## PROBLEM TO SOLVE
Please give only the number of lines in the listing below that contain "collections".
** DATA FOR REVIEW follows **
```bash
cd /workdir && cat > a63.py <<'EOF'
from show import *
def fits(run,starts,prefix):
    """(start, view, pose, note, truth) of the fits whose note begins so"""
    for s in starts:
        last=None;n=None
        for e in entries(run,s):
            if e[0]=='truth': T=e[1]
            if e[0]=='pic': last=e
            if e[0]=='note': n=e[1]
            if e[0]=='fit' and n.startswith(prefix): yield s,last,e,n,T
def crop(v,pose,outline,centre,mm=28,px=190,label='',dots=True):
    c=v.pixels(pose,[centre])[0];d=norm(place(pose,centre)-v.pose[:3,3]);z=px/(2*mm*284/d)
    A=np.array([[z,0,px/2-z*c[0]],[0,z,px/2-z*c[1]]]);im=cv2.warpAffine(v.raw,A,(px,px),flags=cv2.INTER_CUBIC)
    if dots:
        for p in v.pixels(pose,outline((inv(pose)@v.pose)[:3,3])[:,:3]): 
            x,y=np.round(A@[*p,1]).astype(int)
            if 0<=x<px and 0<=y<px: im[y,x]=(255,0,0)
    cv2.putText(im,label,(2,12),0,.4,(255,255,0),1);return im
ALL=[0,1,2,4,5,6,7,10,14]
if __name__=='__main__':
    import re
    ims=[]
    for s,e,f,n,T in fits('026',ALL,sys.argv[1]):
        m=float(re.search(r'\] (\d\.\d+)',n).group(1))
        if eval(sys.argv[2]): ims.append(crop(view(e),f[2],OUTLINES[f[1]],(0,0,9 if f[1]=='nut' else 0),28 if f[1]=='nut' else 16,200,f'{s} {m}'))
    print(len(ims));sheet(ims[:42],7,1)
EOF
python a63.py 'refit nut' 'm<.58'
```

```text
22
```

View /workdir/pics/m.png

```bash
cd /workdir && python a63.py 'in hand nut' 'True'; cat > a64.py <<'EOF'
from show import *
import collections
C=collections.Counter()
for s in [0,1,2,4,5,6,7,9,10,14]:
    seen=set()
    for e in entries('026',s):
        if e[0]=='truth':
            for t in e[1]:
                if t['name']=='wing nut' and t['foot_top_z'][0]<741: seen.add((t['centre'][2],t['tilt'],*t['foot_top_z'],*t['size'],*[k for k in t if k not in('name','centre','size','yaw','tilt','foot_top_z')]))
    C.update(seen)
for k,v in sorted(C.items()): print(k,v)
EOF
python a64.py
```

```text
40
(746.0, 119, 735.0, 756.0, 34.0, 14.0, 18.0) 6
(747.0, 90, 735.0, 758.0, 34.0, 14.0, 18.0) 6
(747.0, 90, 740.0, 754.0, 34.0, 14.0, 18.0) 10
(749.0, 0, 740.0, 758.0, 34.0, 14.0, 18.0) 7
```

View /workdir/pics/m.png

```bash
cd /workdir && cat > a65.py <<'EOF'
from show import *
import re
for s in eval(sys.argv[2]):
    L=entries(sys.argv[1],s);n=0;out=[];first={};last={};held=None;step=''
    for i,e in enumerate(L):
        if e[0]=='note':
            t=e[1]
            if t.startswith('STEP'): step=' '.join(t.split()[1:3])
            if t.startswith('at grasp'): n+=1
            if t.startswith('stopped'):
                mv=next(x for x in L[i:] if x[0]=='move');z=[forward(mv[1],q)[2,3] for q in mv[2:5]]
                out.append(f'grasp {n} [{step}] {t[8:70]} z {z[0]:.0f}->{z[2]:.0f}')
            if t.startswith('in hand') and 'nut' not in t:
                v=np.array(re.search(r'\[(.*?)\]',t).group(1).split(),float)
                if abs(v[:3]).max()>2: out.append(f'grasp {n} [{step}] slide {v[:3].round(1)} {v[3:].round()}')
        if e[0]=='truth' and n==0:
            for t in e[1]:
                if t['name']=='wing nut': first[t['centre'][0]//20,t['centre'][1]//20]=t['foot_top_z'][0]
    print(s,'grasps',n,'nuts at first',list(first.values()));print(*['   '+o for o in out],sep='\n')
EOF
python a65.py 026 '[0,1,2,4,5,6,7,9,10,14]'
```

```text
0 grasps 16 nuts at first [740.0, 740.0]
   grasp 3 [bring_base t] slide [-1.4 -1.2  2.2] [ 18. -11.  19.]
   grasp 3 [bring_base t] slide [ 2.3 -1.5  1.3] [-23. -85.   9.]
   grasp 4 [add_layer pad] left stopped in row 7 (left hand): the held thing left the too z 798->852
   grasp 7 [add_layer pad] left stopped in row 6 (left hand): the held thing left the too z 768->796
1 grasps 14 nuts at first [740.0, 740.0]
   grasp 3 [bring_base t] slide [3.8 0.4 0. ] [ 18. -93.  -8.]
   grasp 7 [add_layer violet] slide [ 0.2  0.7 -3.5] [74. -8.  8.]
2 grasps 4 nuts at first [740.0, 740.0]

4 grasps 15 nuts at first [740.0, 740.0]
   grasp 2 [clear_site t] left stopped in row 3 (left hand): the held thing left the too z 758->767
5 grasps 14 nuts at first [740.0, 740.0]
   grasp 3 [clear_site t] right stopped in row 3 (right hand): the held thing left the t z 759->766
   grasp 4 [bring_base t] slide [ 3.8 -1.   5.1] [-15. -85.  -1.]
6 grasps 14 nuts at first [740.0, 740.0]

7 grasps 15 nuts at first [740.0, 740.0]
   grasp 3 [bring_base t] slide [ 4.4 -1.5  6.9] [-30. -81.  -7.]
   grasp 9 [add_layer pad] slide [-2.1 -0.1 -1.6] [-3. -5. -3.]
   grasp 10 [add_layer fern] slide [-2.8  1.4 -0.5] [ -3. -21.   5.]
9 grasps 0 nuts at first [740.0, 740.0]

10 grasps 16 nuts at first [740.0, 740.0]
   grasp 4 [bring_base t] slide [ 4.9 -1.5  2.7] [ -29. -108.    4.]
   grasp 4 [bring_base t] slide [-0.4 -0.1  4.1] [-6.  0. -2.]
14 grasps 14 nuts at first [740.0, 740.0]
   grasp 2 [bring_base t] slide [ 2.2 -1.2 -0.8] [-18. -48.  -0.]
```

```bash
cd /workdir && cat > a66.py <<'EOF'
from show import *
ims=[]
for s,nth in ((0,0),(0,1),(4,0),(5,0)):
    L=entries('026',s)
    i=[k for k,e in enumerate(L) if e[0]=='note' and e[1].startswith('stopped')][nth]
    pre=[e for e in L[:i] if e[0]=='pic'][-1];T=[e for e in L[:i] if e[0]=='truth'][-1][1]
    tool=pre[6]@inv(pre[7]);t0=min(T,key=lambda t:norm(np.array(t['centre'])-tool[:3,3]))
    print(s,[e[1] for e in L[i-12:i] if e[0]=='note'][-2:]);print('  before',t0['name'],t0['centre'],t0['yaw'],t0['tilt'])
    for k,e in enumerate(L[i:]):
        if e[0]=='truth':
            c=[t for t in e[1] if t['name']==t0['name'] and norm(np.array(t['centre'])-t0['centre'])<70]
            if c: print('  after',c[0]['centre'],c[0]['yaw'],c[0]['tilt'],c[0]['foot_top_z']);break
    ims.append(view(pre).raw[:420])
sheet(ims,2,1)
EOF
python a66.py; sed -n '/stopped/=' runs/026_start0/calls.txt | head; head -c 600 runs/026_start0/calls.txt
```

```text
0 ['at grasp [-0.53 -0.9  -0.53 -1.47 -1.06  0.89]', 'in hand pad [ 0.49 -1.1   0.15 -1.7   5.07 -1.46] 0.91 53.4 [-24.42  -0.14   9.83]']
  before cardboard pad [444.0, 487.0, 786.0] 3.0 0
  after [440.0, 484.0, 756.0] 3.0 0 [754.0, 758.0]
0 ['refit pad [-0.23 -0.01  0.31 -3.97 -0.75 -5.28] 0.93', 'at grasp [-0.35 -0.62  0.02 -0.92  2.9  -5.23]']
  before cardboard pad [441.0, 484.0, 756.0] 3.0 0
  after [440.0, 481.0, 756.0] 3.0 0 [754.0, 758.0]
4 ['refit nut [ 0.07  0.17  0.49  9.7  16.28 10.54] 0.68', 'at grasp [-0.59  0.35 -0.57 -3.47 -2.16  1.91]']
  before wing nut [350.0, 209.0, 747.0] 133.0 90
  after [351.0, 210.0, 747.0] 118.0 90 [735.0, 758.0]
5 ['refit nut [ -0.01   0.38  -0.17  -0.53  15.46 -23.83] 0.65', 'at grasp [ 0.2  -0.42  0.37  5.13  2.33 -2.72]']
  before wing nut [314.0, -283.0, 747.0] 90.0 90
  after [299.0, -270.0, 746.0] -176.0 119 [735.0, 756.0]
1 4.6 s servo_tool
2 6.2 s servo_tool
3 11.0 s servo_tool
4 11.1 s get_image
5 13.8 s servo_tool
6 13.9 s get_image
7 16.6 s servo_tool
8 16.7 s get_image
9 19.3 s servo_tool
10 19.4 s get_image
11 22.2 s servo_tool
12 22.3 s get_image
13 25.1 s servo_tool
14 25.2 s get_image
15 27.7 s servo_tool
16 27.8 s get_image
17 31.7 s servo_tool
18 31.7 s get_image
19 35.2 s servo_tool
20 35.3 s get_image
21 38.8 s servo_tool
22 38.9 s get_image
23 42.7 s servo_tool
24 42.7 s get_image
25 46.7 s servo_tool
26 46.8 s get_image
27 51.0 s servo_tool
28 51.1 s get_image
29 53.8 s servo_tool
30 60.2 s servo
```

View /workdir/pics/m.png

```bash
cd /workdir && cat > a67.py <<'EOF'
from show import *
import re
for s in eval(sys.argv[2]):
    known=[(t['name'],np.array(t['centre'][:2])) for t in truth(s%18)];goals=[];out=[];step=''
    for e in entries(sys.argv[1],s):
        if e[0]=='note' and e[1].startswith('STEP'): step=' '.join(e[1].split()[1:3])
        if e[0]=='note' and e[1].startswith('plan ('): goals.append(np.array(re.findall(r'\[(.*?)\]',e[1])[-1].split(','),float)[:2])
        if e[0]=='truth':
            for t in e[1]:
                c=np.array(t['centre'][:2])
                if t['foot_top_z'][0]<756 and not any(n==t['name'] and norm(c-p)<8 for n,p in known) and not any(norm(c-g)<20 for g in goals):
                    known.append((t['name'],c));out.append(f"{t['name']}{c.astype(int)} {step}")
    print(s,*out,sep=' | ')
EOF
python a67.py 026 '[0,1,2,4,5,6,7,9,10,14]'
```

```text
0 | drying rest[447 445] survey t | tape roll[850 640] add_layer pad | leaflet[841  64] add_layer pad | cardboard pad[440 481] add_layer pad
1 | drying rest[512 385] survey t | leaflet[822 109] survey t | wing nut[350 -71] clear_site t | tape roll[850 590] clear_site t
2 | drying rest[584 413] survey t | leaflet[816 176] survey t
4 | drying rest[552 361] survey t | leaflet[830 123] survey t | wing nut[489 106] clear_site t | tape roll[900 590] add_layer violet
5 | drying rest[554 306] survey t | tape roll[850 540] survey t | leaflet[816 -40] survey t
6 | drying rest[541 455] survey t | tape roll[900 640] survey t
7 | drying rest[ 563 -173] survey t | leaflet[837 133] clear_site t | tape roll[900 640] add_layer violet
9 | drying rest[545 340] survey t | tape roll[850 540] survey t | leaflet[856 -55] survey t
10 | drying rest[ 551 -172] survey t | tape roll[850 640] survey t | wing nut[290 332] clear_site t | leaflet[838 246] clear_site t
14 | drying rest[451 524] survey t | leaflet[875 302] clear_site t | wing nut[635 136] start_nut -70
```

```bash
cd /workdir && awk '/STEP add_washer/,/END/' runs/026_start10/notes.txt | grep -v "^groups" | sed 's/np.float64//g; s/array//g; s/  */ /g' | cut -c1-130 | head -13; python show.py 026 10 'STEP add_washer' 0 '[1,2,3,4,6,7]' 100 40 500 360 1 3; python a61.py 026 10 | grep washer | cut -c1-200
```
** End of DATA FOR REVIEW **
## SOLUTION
2